Pierre Le Boudec (EPFL)
Height of rational points on elliptic curves in families

Tuesday 3:20-3:50 (Number theory session)

Given a family F of elliptic curves defined over Q, we are interested in the set H(Y) of curves E in F, of positive rank, and for which the minimum of the canonical heights of non-torsion rational points on E is bounded by some parameter Y. When one can show that this set is finite, it is natural to investigate statistical properties of arithmetic objects attached to elliptic curves in the set H(Y). We will describe some problems related to this, and will state some results in the case of families of quadratic twists of a fixed elliptic curve.

Tobias Huxol (University of Warwick)
Limiting Behaviour of the Teichmüller Harmonic Map Flow

Tuesday 4:00-4:30 (Analysis session)

The Teichmüller harmonic map flow is a gradient flow for the harmonic map energy of maps from a closed surface to a general closed Riemannian target manifold of any dimension, where both the map and the domain metric are allowed to evolve.
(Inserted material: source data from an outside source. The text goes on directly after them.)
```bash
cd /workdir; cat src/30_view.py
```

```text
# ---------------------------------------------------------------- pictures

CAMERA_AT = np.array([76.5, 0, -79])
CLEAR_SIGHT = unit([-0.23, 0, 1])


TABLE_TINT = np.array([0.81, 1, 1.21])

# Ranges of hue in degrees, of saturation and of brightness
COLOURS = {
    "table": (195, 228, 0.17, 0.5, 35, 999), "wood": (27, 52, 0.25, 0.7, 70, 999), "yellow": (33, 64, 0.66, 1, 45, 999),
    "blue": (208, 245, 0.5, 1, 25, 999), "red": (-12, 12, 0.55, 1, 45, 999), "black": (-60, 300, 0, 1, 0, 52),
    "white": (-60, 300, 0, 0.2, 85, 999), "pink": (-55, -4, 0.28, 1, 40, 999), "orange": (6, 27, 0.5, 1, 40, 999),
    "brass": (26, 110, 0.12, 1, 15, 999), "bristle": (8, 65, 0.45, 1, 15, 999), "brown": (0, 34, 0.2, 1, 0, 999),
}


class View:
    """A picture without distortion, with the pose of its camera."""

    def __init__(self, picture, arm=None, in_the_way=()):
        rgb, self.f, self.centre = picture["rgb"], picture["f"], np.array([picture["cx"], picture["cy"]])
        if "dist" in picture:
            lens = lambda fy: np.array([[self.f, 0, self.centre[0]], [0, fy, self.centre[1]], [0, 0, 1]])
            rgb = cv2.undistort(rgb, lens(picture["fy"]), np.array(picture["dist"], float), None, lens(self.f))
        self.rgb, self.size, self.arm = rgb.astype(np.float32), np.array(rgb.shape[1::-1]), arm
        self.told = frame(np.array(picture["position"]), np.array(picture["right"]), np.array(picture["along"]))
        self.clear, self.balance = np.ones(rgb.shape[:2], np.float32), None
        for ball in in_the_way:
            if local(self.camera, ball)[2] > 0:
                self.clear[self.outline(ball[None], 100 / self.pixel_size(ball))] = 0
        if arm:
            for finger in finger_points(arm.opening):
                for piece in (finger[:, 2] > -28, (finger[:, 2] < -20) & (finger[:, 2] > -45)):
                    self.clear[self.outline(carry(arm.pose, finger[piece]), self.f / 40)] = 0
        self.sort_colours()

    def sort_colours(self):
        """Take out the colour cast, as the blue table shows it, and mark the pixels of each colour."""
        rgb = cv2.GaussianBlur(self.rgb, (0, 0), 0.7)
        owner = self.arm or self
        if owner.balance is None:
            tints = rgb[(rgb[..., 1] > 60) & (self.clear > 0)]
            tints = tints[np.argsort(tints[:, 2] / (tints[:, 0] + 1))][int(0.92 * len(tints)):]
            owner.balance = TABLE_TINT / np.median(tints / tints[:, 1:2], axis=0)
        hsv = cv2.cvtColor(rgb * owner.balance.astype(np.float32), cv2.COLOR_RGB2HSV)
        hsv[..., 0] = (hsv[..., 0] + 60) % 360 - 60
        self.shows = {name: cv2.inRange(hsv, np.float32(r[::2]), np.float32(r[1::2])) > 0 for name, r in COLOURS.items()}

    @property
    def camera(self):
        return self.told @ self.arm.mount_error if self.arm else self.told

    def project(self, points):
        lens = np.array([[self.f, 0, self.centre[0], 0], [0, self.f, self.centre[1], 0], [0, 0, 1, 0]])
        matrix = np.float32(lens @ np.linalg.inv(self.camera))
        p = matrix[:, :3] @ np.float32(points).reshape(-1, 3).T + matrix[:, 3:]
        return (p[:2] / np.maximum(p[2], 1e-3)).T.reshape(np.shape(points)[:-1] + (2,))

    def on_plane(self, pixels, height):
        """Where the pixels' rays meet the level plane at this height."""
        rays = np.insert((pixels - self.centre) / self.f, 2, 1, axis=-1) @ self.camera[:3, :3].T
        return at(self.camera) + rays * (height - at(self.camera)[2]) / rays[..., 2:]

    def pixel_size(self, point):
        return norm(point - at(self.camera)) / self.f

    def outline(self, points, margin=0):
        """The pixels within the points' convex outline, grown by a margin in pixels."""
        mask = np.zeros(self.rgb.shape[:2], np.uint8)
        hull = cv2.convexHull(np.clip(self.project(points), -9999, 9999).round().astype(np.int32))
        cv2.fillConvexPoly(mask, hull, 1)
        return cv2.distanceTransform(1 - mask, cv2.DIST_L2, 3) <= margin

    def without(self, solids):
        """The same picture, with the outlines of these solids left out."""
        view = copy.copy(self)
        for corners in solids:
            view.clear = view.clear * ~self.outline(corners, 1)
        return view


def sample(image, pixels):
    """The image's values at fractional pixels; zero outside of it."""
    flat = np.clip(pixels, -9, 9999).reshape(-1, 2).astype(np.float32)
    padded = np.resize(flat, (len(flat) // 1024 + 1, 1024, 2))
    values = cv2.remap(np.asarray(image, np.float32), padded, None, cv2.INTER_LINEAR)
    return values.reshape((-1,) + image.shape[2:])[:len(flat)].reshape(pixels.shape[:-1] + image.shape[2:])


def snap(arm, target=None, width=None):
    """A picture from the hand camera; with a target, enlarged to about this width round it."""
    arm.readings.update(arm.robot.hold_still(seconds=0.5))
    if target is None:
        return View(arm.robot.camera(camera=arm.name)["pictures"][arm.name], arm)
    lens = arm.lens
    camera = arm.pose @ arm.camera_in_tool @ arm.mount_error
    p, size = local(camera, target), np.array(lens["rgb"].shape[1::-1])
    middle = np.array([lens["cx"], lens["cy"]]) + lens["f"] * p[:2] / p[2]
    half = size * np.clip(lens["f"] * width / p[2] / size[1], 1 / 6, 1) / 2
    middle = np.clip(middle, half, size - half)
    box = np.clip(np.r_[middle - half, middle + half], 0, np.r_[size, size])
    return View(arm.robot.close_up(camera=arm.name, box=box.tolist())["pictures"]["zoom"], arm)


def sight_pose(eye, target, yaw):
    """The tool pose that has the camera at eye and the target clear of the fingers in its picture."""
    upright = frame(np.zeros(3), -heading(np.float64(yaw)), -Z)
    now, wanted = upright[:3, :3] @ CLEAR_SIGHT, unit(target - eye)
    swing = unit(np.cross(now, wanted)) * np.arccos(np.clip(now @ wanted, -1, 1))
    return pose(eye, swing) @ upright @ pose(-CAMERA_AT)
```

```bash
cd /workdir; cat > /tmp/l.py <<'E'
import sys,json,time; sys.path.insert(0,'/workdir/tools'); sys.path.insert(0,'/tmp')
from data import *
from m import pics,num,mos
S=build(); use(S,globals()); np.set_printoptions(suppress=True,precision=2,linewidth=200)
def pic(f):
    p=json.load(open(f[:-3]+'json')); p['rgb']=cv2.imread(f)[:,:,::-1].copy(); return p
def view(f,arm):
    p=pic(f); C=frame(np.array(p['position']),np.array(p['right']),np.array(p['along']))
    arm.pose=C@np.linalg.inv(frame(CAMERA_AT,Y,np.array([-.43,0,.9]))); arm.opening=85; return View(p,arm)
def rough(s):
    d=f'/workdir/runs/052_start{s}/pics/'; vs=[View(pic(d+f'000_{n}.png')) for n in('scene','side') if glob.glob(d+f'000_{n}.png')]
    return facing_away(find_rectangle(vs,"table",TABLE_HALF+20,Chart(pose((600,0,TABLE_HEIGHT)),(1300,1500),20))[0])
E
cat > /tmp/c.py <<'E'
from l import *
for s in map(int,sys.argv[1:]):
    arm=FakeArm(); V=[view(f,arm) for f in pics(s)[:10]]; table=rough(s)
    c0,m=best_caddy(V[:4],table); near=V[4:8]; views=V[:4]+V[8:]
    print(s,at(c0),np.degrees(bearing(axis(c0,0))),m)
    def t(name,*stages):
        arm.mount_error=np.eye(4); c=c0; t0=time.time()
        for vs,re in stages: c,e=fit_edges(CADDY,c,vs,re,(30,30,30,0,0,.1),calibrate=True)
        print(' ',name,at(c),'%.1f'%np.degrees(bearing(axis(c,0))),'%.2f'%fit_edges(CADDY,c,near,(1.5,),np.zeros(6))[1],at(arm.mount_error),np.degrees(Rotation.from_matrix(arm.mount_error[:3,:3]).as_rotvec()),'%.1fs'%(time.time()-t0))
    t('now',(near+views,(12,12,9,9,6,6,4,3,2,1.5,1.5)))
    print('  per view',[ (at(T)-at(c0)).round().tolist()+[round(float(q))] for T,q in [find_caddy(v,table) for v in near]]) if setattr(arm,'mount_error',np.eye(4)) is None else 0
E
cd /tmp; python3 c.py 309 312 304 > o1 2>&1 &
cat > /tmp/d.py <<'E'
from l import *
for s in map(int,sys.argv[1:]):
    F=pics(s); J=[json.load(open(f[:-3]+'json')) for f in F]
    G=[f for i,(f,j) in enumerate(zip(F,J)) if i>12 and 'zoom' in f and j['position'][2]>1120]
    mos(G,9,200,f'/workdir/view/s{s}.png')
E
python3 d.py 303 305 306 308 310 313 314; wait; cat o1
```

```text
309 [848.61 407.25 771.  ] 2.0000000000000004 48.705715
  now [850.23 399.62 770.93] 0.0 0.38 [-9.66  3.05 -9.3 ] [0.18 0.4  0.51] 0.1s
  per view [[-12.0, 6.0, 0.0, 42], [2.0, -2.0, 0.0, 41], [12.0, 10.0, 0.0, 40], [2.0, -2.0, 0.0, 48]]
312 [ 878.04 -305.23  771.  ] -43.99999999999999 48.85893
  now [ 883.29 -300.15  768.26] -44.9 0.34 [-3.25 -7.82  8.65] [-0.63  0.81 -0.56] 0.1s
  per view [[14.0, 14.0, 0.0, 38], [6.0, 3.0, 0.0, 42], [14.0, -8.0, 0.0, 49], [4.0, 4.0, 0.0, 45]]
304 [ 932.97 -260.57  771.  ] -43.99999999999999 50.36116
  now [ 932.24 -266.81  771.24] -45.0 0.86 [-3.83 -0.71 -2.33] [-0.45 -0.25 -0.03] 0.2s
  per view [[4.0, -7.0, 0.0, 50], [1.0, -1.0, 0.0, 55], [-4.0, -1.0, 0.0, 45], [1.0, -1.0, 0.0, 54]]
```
It was introduced by M. Rupflin and P. Topping in 2012. The objective of the flow is to find branched minimal immersions on a given surface.

I will give some background on the flow and then describe some recent work with Rupflin and Topping. In particular we show that if the flow exists for all times then in a certain sense the maps (sub-)converge to a collection of branched minimal immersions with no loss of energy (even when allowing for degeneration of the metric at infinity). We also construct an example of a smooth flow where the image of the limit maps is disconnected.

Antal Jarai (University of Bath)
Inequalities for critical exponents in d-dimensional sandpiles

Tuesday 4:00-4:30 (Probability session)

I will introduce the Abelian sandpile model, and report on recent results on some of its critical exponents. These concern the toppling probability, the avalanche radius, and the avalanche cluster size. Joint work with S. Bhupatiraju and J. Hanson.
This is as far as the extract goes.